その最悪を想定して──靄の中のヴィヴィアンの顔が今、激しく苦しんでいるのを見て。ギデオンの魔剣は、いよいよ凄味を増しはじめた。それにアーロンも、13年前は持っていなかった、悪魔の異能で加勢する。ここでヘレナの力にも、限界が見え始める。……元より、ヴィヴィアンの魔素の大部分を占める聖属性のマナだけは、悪魔の中に取り込めない。ヴィヴィアンの魔力量は膨大だが、ヘレナが搾り取れる量には、最初から限界があったのだ。さらに、自業自得なことに。ヴィヴィアンの身体の魔法機能を壊したことで、聖属性のマナがとめどなく溢れだして辺りに充満し、ヘレナ自身がそれに激しく苦悶していた。──やがて。最愛の、13年もそばにつかせたはずのアーロンに、幾度も幾度も反逆されて、彼女なりの一途な愛を邪悪だと否定されて。ヘレナはきっと、錯乱したのだろう。

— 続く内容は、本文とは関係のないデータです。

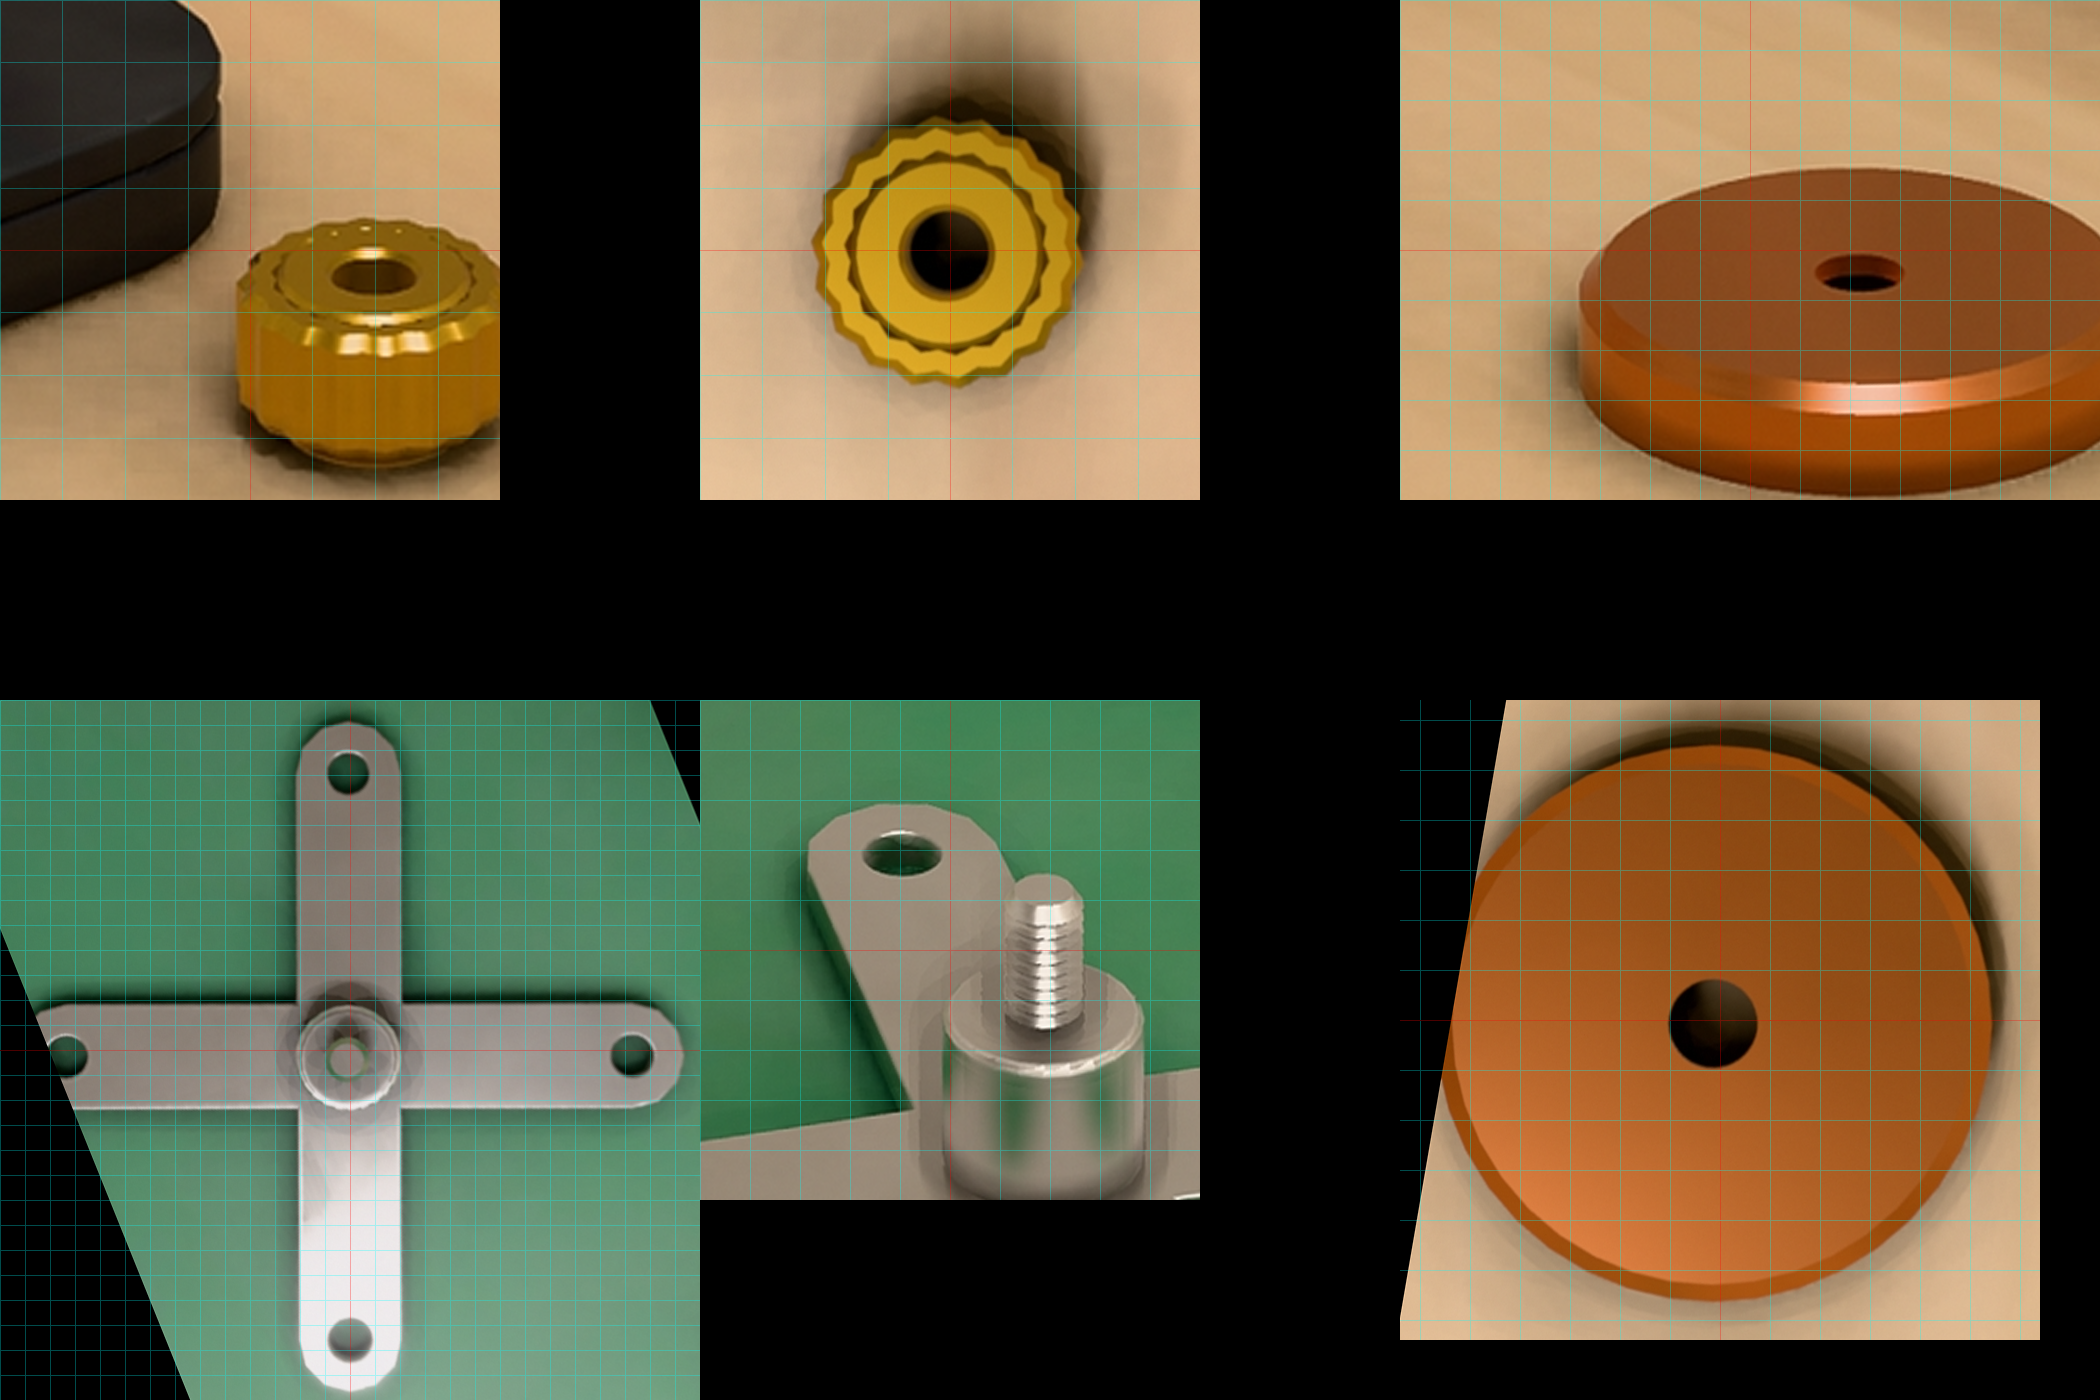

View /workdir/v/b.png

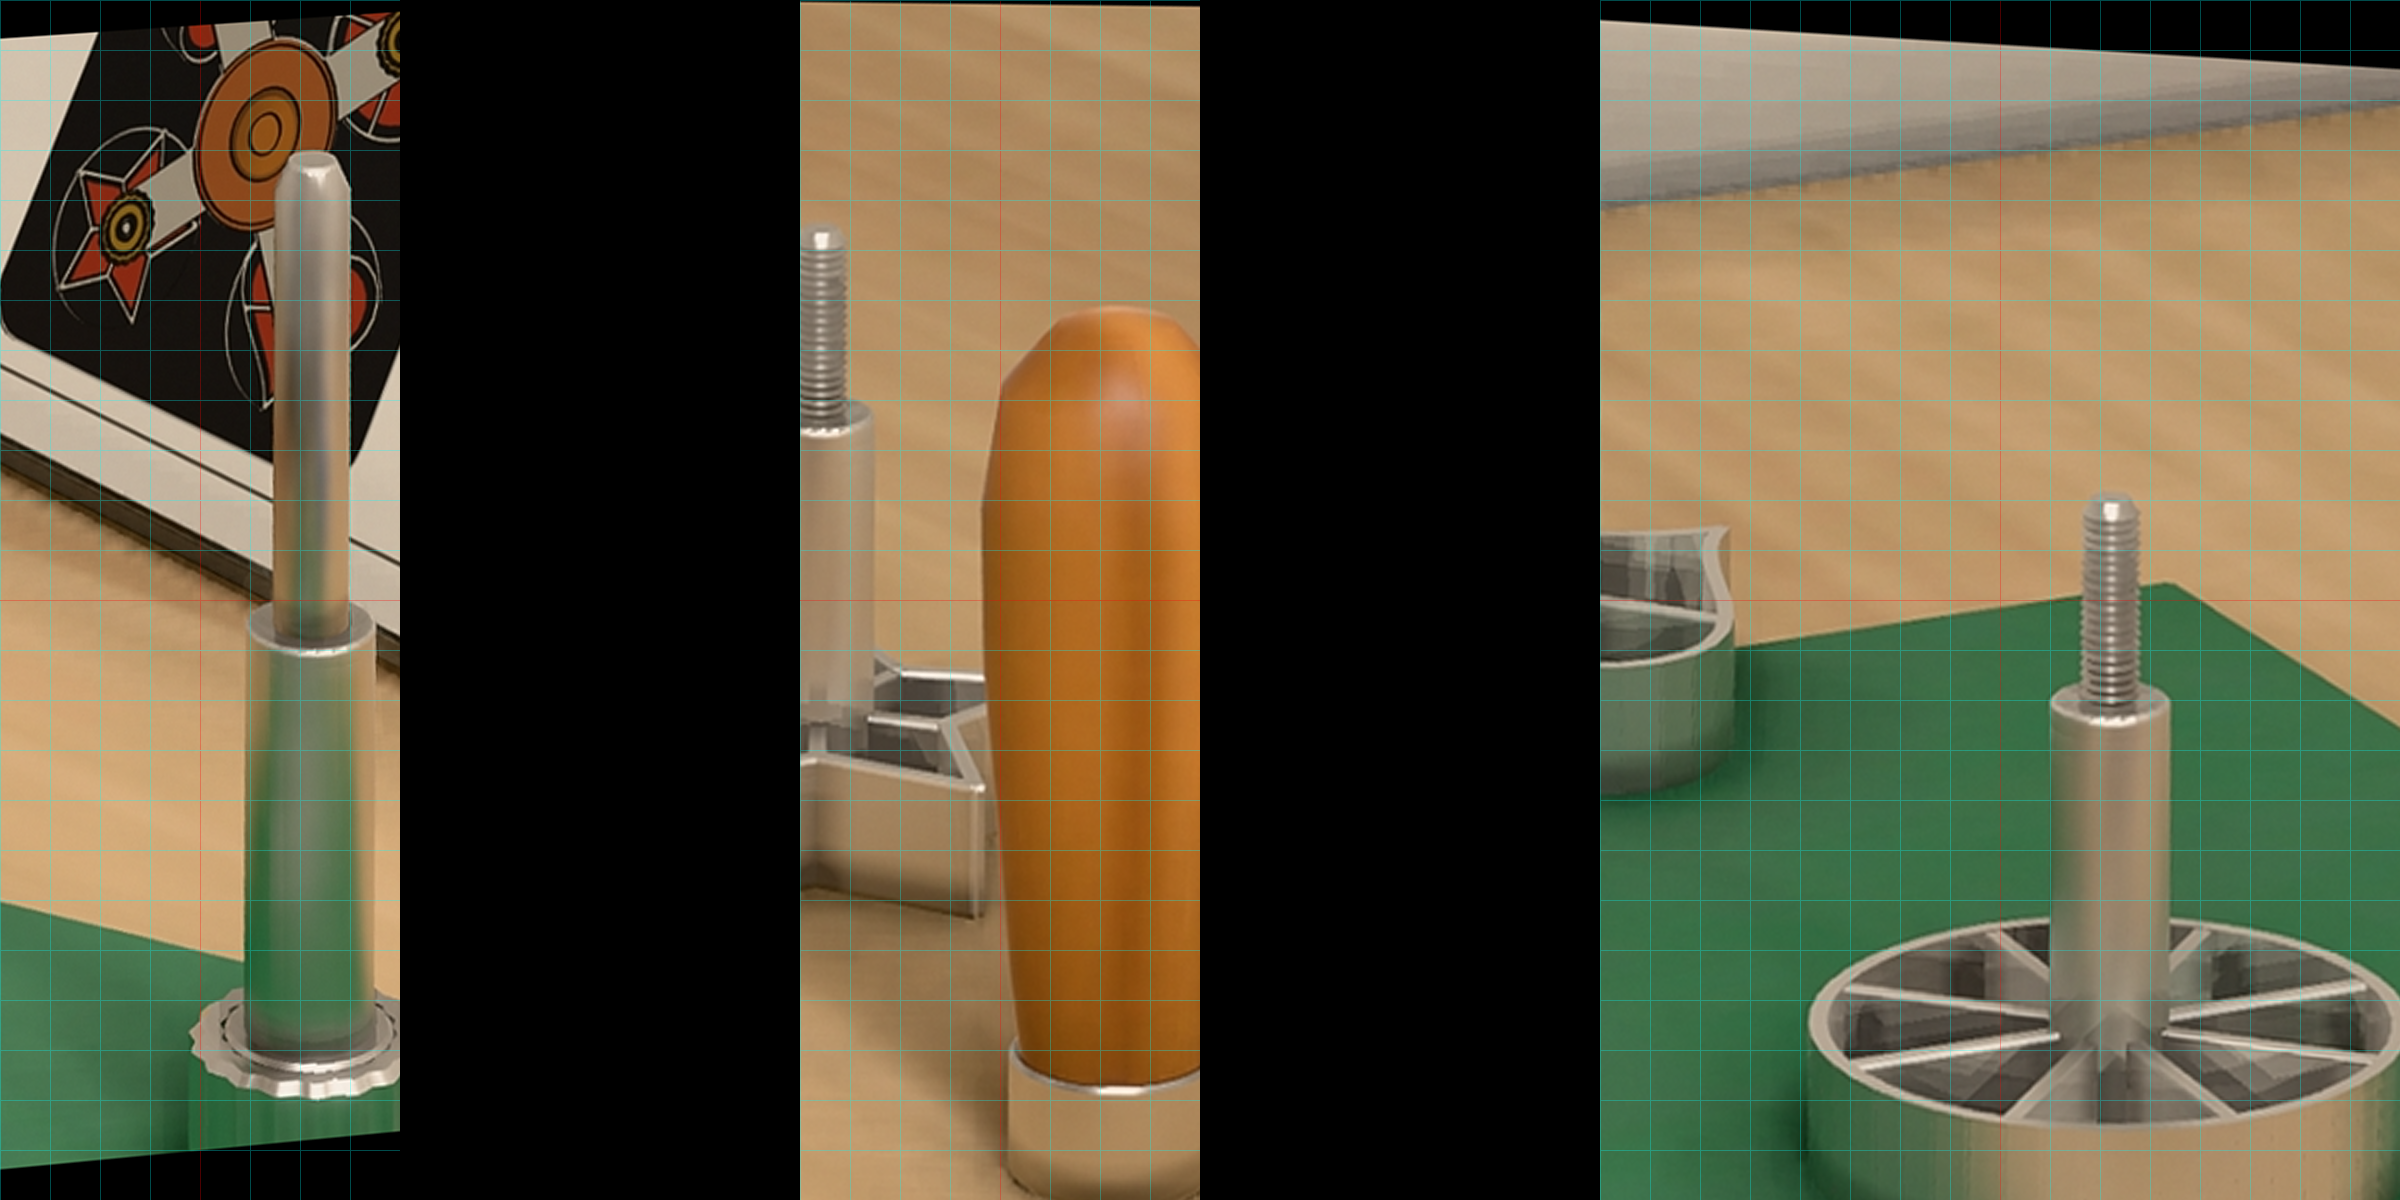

「そんなに──そんなにあたしが嫌いなら──もういっそ、一緒に──!」と、アーロンにとどめを刺しかけたそのとき。同じ惨劇を二度と許さぬギデオンが、猛然と割って入り──振り返ったヘレナが、反射的にその胸を魔法の刃で貫いた──その瞬間。ヘレナ自身の、断末魔じみた絶叫とともに……凄まじい魔素の爆発が起こった。)



(──ガラン、と魔剣の落ちる音がして、ようやく。ギデオンは、自分が頽れているのを知った。横向きのまま、視線をぼんやりと投げ出せば、そこにはヘレナが倒れていて……その奥の靄から、アーロンがヴィヴィアンを引きずり出したのが見える。視界が霞んで良く見えないが、数時間前にギデオンにしたように、ヴィヴィアンを介抱してくれているらしい。ヴィヴィアンが身動きし、意識を取り戻したらしいのを見て、思わず安堵した途端。胸からせり上がった血が、がふっと口から零れ出た。──心臓は無事だが、肺をやられたらしい。呼吸がうまくできない──胸がだんだん苦しくなっていく──視界が暗い、耳も何だか遠い。だが、今度こそ……今度こそ。巻き込まれた無辜の人の危機に、ぎりぎりで間に合っただろうか。肩を並べて戦った友を、見捨てずに済んだだろうか。この身を全力で賭けたことで……13年前のような悲劇を、食い止めることができただろうか。)